While here in Florida, I’m staying with Lara and Ray, two mildly foul-mouthed and extremely funny angels. I feel guilty about taking up their guest room again, but, hey: I’m doing just that.

I do things like that.

Yesterday they went for a drink with Lara’s mother, Lyn (a nearly squeaky clean-mouthed angel). I adore when they feel comfortable enough to just do normal things and not feel like they need to cart me about and provide constant entertainment. I’m really very much like a plant, or laundry. I’m just kind of there but pretty self-sustaining, which is, I suppose, it’s own anxiety-producing quality in a house guest but perhaps of use when one of these guests is somewhat frequent.

(Hmm. I should ask if they have a GoldPoints program or something for frequent guests.)

So yesterday they headed out for a bit and I went back to the hacienda, sat on the porch, took in the late-day humidity…but only for a few minutes. The cat stared at me. I tried to say hello to the cat, but it didn’t take. It came out like a whisper, one of those feeble sounds one utters when perhaps saying “excuse me” to someone you’re passing but that someone doesn’t seem to be paying attention or even care, so your voice plummets, and the realization of this makes you think, “What am I hiding from?”

The cat kept staring. The silence was intense. I tried to fill it with the BBC news, but the cat’s cool observance seemed to cut out all sound. I felt like maybe the cat saw something objectionable down in my soul. Finally, the cat began to skulk about. Finally, the cat began to yowl.

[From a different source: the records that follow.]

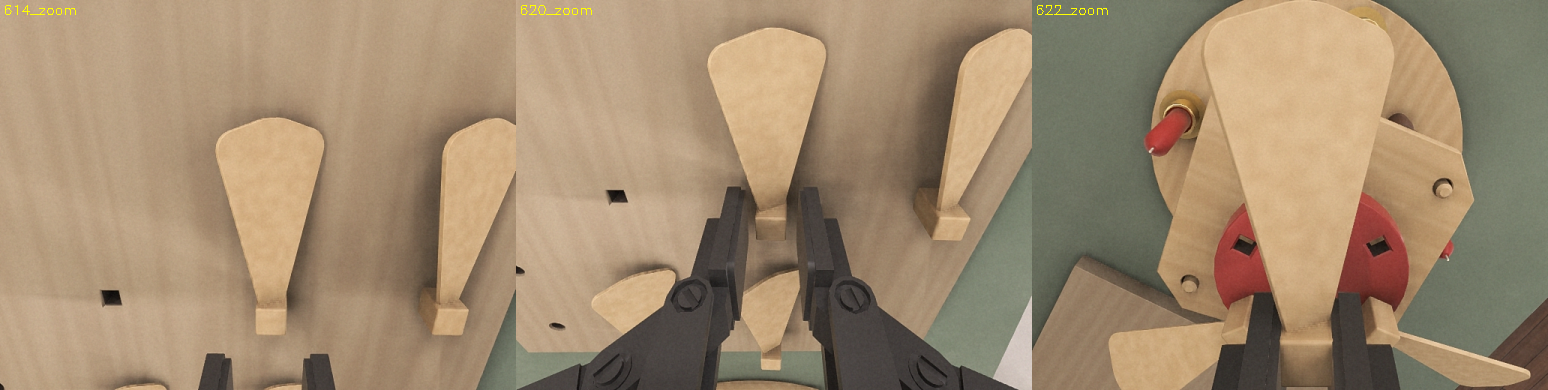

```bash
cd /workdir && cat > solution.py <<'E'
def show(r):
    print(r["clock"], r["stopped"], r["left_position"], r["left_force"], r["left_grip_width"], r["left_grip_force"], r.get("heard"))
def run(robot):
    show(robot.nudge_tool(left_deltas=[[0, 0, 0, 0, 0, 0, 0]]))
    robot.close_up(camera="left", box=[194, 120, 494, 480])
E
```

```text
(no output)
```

Moon (the cat) has a set of pipes. Her voice scars the air, that draws its claws along invisible chalkboards. It ranges from a devil-possessed, soaring, goat-like tinniness to a guttural, pushed-from-the-groin soul of someone like Fiona Apple. Someone out of whom such depth should not be possible because the body does not seem to be big enough to house a voice like that.

Over and over the Moon seems to cry, “Lara! Lara!”

(Creepy. Now I’m thinking of the bird on the first season of Twin Peaks.)

Finally, I went upstairs and put on headphones. The Pixies chased her away. Appropriately enough, it was the song “Where is my mind?” I’m such a bad person sometimes.


While trying to placate the cat with a form of human-to-cat sign language known perhaps only to me, I sipped a mix of Gatorade and dark rum. I named it something like “Der Champions Grog.” This is what happens when I’m left home alone. My powers of inventiveness hemorrhage.

Honestly, I didn’t think it was too bad. It needed a splash of something, like more rum or maybe lime juice. But it was worth it.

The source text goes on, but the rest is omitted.